The Department of Health and Human Services has mandated that self-pay patients and patients with non-participating (out-of-network) insurance plans must be given a notice of non-participating status, consent for treatment, and good-faith estimate of costs by the healthcare facility or provider. These documents must be provided 72 hours in advance of scheduled services. When services are scheduled less than 72 hours in advance, these documents must be provided at least 3 hours prior to the scheduled services.
Emergency services are exempt from the good-faith estimate requirement, since such services are not scheduled in advance.
Notice, consent, and good-faith estimates must be obtained from the participant, beneficiary, or enrollee. An authorized representative, as defined by state law, may receive notice, consent, and estimate on behalf of the participant, beneficiary, or enrollee. Once obtained, these documents must be retained by the facility or provider for a period of at least 7-years from the date of service.

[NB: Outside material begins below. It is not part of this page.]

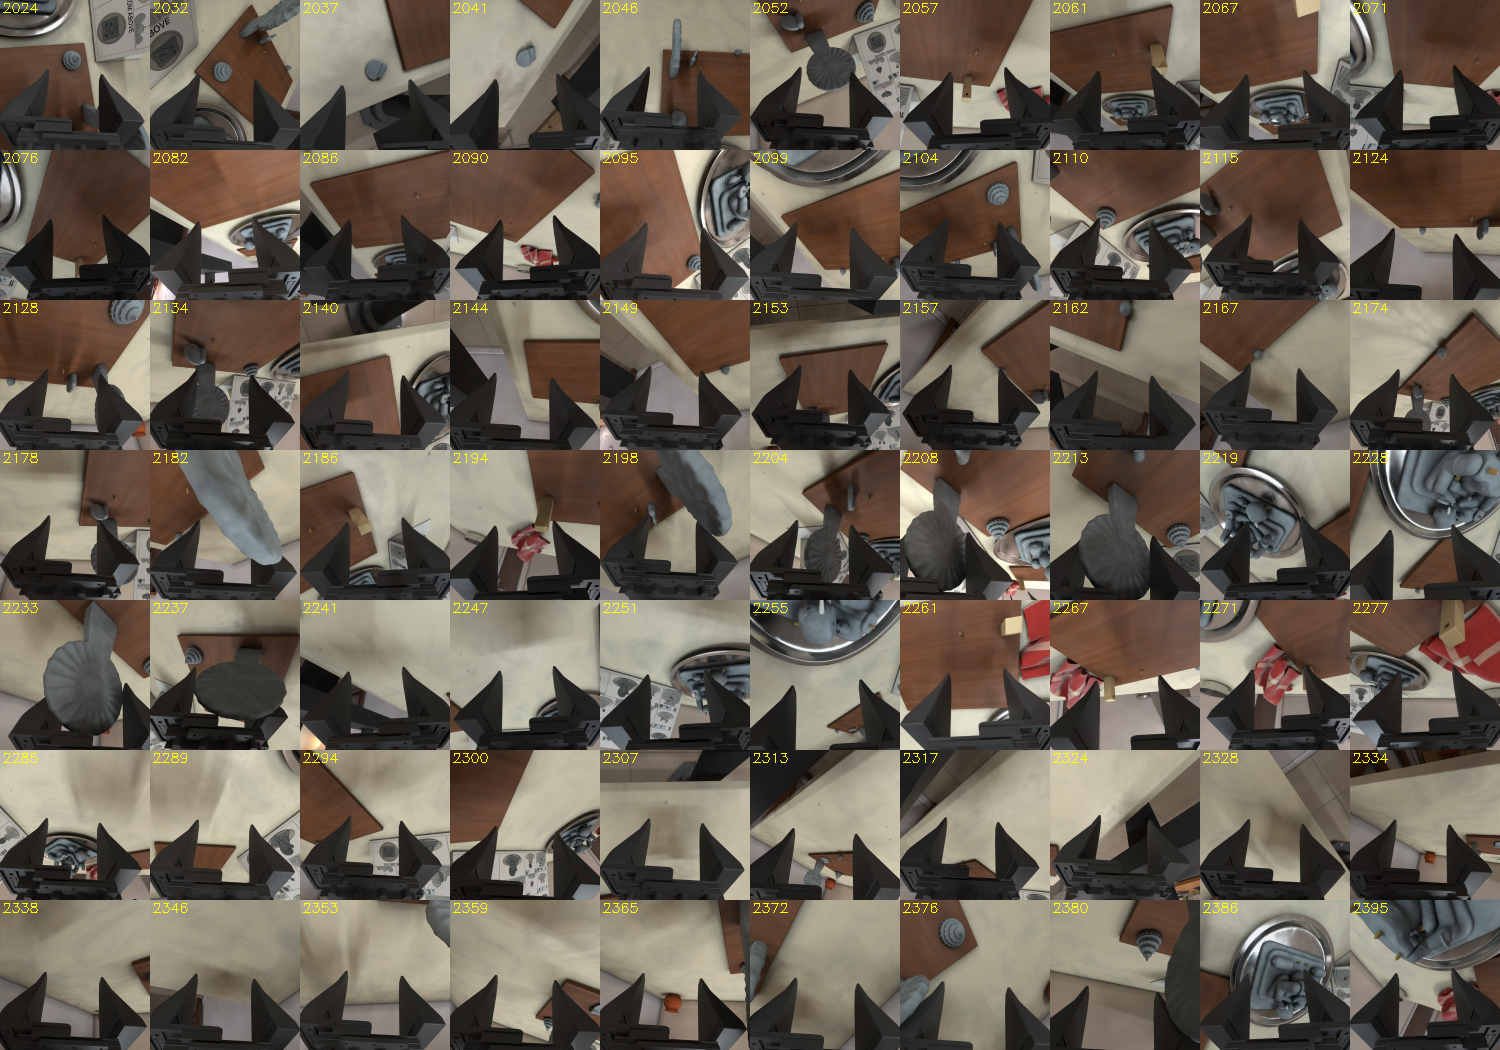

If notice, consent, and estimate are not obtained in accordance with the Surprise Billing Act, the non-participating healthcare facility or provider must not bill, and must not hold liable, the participant, beneficiary, or enrollee.
If a patient feels that a non-participating facility or provider has violated any provision of the Surprise Billing Act, they may file a dispute with the Department of Health and Human Services. This includes if the healthcare facility or provider bills in excess of the good faith estimate.
The dispute resolution process must start within 120 calendar days (about 4 months) of the date on the original bill. If the agency agrees with the patient, the patient will pay the amount on the good faith estimate. If the agency agrees with the healthcare facility or provider, the patient will pay the higher fee shown on the bill. There is a $25 fee to use the dispute process.